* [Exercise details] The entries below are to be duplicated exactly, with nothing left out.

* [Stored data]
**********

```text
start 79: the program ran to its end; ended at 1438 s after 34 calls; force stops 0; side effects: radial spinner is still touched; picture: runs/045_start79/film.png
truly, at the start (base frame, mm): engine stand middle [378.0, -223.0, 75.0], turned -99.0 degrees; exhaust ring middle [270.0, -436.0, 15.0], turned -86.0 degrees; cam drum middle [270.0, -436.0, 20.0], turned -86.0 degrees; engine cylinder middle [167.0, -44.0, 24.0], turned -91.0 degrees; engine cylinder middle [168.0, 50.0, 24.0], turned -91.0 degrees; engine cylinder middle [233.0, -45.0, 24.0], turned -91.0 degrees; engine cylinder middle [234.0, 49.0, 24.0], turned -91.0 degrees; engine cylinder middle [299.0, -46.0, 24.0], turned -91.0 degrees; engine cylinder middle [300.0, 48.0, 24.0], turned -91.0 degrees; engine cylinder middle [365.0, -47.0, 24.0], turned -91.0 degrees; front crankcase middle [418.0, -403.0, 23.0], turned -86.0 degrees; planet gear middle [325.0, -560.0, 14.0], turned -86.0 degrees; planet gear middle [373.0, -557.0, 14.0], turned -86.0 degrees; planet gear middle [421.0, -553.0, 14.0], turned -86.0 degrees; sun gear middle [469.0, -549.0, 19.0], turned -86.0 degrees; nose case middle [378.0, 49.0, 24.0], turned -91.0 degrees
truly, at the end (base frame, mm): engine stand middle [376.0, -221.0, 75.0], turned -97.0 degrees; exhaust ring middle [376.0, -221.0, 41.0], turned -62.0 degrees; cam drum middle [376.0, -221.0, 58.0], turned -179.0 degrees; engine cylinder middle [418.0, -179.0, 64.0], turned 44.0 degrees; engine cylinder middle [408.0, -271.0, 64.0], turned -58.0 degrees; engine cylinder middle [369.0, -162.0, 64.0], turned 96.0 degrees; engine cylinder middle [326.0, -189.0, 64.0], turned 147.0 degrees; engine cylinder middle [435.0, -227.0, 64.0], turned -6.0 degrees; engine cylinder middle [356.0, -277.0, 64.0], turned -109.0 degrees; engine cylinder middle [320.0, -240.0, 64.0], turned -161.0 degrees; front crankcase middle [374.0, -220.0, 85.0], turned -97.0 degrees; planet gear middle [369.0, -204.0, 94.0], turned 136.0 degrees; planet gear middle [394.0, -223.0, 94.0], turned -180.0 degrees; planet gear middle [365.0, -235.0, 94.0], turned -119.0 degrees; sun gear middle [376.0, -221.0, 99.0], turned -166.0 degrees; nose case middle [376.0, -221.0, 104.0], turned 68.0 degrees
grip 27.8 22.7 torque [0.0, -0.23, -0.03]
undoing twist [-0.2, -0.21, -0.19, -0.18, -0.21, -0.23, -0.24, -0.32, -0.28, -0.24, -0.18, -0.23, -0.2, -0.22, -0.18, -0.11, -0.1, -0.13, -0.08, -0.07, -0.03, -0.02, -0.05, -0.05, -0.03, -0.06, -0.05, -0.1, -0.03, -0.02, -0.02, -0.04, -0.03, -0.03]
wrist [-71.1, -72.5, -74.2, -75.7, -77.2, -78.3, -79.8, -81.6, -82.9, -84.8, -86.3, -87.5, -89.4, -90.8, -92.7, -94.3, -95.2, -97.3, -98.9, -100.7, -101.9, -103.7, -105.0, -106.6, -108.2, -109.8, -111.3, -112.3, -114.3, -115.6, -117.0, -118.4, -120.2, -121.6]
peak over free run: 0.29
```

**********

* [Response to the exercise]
```text
start 79: the program ran to its end; ended at 1438 s after 34 calls; force stops 0; side effects: radial spinner is still touched; picture: runs/045_start79/film.png
truly, at the start (base frame, mm): engine stand middle [378.0, -223.0, 75.0], turned -99.0 degrees; exhaust ring middle [270.0, -436.0, 15.0], turned -86.0 degrees; cam drum middle [270.0, -436.0, 20.0], turned -86.0 degrees; engine cylinder middle [167.0, -44.0, 24.0], turned -91.0 degrees; engine cylinder middle [168.0, 50.0, 24.0], turned -91.0 degrees; engine cylinder middle [233.0, -45.0, 24.0], turned -91.0 degrees; engine cylinder middle [234.0, 49.0, 24.0], turned -91.0 degrees; engine cylinder middle [299.0, -46.0, 24.0], turned -91.0 degrees; engine cylinder middle [300.0, 48.0, 24.0], turned -91.0 degrees; engine cylinder middle [365.0, -47.0, 24.0], turned -91.0 degrees; front crankcase middle [418.0, -403.0, 23.0], turned -86.0 degrees; planet gear middle [325.0, -560.0, 14.0], turned -86.0 degrees; planet gear middle [373.0, -557.0, 14.0], turned -86.0 degrees; planet gear middle [421.0, -553.0, 14.0], turned -86.0 degrees; sun gear middle [469.0, -549.0, 19.0], turned -86.0 degrees; nose case middle [378.0, 49.0, 24.0], turned -91.0 degrees
truly, at the end (base frame, mm): engine stand middle [376.0, -221.0, 75.0], turned -97.0 degrees; exhaust ring middle [376.0, -221.0, 41.0], turned -62.0 degrees; cam drum middle [376.0, -221.0, 58.0], turned -179.0 degrees; engine cylinder middle [418.0, -179.0, 64.0], turned 44.0 degrees; engine cylinder middle [408.0, -271.0, 64.0], turned -58.0 degrees; engine cylinder middle [369.0, -162.0, 64.0], turned 96.0 degrees; engine cylinder middle [326.0, -189.0, 64.0], turned 147.0 degrees; engine cylinder middle [435.0, -227.0, 64.0], turned -6.0 degrees; engine cylinder middle [356.0, -277.0, 64.0], turned -109.0 degrees; engine cylinder middle [320.0, -240.0, 64.0], turned -161.0 degrees; front crankcase middle [374.0, -220.0, 85.0], turned -97.0 degrees; planet gear middle [369.0, -204.0, 94.0], turned 136.0 degrees; planet gear middle [394.0, -223.0, 94.0], turned -180.0 degrees; planet gear middle [365.0, -235.0, 94.0], turned -119.0 degrees; sun gear middle [376.0, -221.0, 99.0], turned -166.0 degrees; nose case middle [376.0, -221.0, 104.0], turned 68.0 degrees
grip 27.8 22.7 torque [0.0, -0.23, -0.03]
undoing twist [-0.2, -0.21, -0.19, -0.18, -0.21, -0.23, -0.24, -0.32, -0.28, -0.24, -0.18, -0.23, -0.2, -0.22, -0.18, -0.11, -0.1, -0.13, -0.08, -0.07, -0.03, -0.02, -0.05, -0.05, -0.03, -0.06, -0.05, -0.1, -0.03, -0.02, -0.02, -0.04, -0.03, -0.03]
wrist [-71.1, -72.5, -74.2, -75.7, -77.2, -78.3, -79.8, -81.6, -82.9, -84.8, -86.3, -87.5, -89.4, -90.8, -92.7, -94.3, -95.2, -97.3, -98.9, -100.7, -101.9, -103.7, -105.0, -106.6, -108.2, -109.8, -111.3, -112.3, -114.3, -115.6, -117.0, -118.4, -120.2, -121.6]
peak over free run: 0.29
```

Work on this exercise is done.